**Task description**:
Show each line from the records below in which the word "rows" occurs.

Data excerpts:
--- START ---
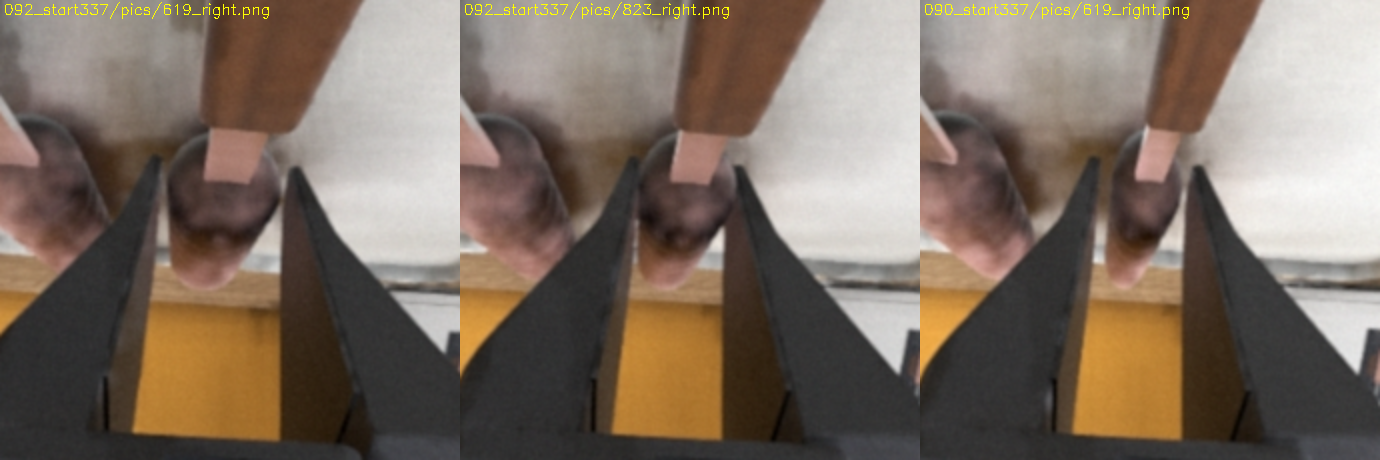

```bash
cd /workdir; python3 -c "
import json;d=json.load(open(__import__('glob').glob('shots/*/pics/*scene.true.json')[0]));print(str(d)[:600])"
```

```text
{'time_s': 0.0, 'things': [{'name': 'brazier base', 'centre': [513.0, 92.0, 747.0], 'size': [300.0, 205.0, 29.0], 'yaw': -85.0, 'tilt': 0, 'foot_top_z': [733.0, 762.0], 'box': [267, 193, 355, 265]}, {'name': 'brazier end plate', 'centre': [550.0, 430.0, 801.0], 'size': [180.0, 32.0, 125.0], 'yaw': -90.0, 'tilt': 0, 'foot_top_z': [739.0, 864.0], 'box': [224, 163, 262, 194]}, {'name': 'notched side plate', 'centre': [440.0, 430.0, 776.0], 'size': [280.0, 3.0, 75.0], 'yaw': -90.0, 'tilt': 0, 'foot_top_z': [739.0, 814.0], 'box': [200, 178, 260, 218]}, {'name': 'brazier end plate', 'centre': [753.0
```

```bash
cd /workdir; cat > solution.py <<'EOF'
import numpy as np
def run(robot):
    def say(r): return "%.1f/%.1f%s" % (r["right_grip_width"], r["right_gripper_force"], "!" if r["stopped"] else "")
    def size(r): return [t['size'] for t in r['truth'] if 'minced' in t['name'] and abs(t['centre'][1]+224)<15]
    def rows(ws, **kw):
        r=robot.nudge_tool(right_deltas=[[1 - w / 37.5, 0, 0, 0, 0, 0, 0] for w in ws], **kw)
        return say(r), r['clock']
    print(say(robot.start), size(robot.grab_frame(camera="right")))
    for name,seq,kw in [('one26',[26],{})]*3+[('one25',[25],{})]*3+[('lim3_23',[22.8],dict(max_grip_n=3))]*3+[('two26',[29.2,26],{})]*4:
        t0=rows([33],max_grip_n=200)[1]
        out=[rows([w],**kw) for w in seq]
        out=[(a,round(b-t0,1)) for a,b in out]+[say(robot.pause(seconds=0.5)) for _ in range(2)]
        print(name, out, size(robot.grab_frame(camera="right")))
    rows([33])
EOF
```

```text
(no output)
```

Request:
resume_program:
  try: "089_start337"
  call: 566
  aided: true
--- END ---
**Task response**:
    def rows(ws, **kw):
        t0=rows([33],max_grip_n=200)[1]
        out=[rows([w],**kw) for w in seq]
    rows([33])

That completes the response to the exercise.